Il faut souligner qu’il s’agit d’une étude observationnelle dont la principale limite est que l’on ne peut pas conclure à un lien de causalité. Mais l’espoir demeure. En effet, un essai clinique randomisé versus placebo mis en place aux Etats-Unis après la publication des premiers résultats de l’AP-HP en juillet 2020 semble confirmer l’effet inattendu des antidépresseurs pour limiter les formes sévères. Ainsi, l’étude, publiée dans le Journal of the American Medical Association en novembre 2020, montre qu’aucun des 80 patients atteints de Covid-19 et traités par un antidépresseur, la fluvoxamine, ne présentait d’aggravation clinique, contre 6 des 72 patients recevant un placebo.
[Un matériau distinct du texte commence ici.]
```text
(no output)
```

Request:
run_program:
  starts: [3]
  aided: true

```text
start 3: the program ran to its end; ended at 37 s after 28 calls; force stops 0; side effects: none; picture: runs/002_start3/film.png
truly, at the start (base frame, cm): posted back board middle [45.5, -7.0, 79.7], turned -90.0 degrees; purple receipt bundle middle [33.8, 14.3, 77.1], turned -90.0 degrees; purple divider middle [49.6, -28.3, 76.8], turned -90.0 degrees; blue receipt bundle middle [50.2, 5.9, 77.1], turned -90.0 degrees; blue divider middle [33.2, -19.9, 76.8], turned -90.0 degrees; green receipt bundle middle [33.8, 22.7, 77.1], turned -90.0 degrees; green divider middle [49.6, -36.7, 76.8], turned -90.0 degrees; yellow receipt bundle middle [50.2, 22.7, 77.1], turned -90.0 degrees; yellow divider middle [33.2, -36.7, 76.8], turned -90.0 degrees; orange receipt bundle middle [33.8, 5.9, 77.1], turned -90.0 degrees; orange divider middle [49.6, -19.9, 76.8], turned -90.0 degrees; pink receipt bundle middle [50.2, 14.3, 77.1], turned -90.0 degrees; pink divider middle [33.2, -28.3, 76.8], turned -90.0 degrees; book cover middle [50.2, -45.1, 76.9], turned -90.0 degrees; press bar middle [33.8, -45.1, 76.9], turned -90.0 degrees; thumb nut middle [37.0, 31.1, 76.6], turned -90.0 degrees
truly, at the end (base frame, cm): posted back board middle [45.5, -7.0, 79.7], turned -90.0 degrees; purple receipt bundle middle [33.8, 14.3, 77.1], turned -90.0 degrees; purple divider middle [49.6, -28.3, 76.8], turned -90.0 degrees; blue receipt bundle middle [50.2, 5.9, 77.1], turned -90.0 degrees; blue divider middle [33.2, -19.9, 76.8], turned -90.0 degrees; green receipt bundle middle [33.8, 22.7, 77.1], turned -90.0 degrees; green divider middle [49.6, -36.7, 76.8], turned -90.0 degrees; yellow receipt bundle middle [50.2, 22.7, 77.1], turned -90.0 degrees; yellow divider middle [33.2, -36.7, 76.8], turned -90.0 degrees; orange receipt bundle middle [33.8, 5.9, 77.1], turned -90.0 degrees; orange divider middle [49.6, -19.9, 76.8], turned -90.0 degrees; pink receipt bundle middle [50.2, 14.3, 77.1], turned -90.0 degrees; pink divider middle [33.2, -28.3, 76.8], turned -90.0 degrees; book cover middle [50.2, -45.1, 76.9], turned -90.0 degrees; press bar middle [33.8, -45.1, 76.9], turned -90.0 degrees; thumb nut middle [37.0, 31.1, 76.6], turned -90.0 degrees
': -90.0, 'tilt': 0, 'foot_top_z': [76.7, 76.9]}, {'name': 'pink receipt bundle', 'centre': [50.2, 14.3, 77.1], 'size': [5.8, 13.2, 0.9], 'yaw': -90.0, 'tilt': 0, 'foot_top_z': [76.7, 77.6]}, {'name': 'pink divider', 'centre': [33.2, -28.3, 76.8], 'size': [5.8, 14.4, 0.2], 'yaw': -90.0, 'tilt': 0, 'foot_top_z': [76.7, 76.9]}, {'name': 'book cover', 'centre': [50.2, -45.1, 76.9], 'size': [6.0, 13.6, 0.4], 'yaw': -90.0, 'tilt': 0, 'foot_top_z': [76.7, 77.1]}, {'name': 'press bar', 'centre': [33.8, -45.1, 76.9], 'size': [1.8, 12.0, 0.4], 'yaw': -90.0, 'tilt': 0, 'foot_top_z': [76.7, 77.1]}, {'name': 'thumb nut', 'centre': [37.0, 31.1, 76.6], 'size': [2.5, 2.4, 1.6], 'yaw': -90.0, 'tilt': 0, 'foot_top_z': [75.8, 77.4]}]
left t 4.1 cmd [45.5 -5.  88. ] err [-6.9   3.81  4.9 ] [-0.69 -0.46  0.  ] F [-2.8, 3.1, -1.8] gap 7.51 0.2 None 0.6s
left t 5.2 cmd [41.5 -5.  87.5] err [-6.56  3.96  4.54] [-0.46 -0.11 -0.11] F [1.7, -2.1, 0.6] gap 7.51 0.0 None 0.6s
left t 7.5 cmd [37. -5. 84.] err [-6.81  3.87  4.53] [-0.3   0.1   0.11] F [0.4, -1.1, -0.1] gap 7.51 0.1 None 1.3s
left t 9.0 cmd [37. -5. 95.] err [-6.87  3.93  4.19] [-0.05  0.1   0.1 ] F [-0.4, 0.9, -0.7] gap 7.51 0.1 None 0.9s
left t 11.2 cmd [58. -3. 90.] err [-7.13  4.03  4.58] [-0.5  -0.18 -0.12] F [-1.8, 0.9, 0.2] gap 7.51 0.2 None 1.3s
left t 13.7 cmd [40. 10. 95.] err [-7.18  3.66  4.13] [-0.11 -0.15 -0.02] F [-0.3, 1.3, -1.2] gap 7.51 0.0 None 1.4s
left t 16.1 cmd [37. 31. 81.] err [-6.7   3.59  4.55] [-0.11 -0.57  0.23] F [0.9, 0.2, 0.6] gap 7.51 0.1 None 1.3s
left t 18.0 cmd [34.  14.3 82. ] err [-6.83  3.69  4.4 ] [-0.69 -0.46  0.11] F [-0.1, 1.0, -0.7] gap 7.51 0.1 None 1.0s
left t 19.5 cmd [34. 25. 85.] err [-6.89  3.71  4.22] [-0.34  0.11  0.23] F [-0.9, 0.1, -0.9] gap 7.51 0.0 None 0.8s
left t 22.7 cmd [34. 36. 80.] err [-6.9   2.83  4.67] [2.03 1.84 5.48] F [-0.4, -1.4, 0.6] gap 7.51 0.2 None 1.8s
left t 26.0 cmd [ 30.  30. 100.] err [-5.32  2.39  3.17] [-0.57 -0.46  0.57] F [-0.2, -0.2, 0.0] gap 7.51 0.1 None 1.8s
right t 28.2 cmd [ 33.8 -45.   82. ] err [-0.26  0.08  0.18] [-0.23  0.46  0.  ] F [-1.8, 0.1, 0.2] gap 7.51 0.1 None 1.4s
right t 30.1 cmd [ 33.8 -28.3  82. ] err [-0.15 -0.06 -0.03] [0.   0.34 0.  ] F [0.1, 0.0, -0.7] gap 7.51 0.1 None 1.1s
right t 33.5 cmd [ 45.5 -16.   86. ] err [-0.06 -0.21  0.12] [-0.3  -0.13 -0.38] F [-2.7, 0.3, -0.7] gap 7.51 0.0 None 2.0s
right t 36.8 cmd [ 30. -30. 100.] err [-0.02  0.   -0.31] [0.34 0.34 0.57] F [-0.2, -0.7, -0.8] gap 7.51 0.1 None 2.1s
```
Prochaine étape, afin de confirmer ces données prometteuses, l’AP-HP va lancer un essai de grande ampleur sur des centaines de patients.

Sources :

  • “Hoertel N et al. Association between antidepressant use and reduced risk of intubation or death in hospitalized patients with COVID-19: results from an observational study”, Molecular Psychiatry, 4 février 2021.
  • “Fluvoxamine vs Placebo and Clinical Deterioration in Outpatients With Symptomatic COVID-19”, JAMA, 12 novembre 2020.
  • “Association entre l’utilisation de certains traitements antidépresseurs et la réduction du risque d’intubation ou de décès chez des patients hospitalisés pour COVID-19”, AP-HP, 5 février 2021.